The question is meaningless. All motion is defined relative to something else. The question of how fast the Earth is moving can't be answered unless you specify what that motion is relative to.
 
The question is meaningless. All motion is defined relative to something else. The question of how fast the Earth is moving can't be answered unless you specify what that motion is relative to.

I stated in relation to the observer in space not affected by gravity or any other force.
 
I think the OP is asking how fast the Milky Way is rotation (relative, for instance, to a point in another galaxy). Is that right? Or are you asking about our solar system's motion independent of the galaxy's rotation? (I imagine there is some other motion, but I'm not sure.)
 
I stated in relation to the observer in space not affected by gravity or any other force.

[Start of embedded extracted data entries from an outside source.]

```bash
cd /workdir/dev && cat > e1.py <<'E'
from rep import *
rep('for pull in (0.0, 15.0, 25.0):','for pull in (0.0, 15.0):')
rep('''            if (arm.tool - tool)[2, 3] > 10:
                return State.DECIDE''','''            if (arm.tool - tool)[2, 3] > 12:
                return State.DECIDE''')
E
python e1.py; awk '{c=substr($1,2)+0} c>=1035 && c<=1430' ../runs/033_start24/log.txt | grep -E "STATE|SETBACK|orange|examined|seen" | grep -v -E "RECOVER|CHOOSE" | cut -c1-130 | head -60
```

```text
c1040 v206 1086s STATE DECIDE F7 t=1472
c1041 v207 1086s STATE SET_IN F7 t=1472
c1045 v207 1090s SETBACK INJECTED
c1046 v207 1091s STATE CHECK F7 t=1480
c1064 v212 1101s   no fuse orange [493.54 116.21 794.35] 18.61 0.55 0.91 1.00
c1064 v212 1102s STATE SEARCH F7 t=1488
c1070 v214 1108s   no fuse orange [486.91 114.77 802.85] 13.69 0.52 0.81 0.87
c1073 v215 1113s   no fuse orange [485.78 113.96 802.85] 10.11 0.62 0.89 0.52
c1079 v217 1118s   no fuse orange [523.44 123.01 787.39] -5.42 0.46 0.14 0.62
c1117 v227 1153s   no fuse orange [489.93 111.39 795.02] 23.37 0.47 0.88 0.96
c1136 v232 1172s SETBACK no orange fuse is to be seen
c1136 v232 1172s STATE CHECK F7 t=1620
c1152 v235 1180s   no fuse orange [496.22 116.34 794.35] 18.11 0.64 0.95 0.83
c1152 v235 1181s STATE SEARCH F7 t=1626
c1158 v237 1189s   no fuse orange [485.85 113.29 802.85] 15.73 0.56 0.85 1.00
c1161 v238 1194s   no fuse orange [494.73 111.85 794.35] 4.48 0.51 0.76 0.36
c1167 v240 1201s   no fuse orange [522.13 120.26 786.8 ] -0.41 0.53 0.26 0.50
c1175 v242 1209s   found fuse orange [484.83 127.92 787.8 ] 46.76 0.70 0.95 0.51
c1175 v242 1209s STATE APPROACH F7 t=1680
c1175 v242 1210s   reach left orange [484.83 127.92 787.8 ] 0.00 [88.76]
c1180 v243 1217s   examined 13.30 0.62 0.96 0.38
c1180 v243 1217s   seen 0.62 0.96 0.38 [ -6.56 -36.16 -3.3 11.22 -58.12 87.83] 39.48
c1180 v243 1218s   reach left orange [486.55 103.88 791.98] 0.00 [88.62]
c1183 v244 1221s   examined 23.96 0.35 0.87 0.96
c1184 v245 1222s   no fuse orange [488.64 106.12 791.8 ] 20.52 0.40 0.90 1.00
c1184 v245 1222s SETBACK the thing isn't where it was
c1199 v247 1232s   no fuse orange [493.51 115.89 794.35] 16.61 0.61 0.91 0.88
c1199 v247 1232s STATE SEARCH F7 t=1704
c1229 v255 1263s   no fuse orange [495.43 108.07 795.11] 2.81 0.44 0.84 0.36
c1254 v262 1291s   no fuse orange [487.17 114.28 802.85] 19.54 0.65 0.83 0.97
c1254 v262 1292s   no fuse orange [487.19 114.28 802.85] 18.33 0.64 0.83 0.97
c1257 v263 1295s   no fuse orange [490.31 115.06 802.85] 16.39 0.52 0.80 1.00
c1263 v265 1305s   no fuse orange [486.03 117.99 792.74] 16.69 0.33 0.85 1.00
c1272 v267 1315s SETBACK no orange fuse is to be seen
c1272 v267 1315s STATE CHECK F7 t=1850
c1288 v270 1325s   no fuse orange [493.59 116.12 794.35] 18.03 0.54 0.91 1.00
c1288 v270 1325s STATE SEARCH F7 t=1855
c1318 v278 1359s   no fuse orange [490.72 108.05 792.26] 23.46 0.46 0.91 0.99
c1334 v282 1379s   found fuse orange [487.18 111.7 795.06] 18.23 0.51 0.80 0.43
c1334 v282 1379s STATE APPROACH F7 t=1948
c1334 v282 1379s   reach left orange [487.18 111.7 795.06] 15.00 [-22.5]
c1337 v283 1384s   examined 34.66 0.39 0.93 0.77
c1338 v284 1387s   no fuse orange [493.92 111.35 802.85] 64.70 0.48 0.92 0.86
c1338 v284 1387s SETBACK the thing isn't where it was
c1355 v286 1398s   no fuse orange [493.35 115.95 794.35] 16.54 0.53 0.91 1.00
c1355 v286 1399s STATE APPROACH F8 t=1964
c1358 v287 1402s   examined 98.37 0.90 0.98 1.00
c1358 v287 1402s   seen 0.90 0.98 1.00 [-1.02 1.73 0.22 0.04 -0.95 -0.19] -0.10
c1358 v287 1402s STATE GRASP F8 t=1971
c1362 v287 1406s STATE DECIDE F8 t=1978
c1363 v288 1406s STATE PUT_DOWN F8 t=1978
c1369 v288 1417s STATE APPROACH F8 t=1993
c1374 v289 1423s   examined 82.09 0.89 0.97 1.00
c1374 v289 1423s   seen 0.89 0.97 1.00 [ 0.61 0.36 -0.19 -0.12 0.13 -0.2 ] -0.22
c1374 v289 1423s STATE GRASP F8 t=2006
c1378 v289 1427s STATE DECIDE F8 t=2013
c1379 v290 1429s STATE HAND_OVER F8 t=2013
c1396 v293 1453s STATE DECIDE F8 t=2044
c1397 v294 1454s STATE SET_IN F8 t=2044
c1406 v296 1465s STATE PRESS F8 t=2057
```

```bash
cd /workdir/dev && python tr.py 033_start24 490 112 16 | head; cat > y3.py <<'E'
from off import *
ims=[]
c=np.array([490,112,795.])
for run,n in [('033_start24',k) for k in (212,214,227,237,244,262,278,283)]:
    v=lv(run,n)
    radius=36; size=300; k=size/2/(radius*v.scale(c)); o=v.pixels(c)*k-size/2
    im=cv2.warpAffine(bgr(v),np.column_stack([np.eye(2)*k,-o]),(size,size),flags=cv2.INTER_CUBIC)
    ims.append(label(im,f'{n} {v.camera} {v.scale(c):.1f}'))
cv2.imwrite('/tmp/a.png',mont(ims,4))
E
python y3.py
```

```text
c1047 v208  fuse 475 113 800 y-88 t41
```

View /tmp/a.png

The problem here is that there is no fixed reference frame of "space". Your observer can only determine how fast the Earth is moving relative to himself. It doesn't matter if this observer is somehow immune to the effect of all forces.
 
I stated in relation to the observer in space not affected by gravity or any other force.
Your question still makes no sense. Imagine an observer in an empty part of space, hurtling towards the earth at 200 kps. He would measure the speed at nearly 200 kps. Another observer in the same part of space, going 100kps away from the earth, will measure it at -100kps. Neither observer is feeling any force.
 
I stated in relation to the observer in space not affected by gravity or any other force.
I can see only one meassure that has some meaning: how long it takes for the earth to make a full circle around the sun. If that makes it 220 km/s its less than 0,1 % the speed of light, almost 300 000 km/s.
 
I think the OP is asking how fast the Milky Way is rotation (relative, for instance, to a point in another galaxy). Is that right?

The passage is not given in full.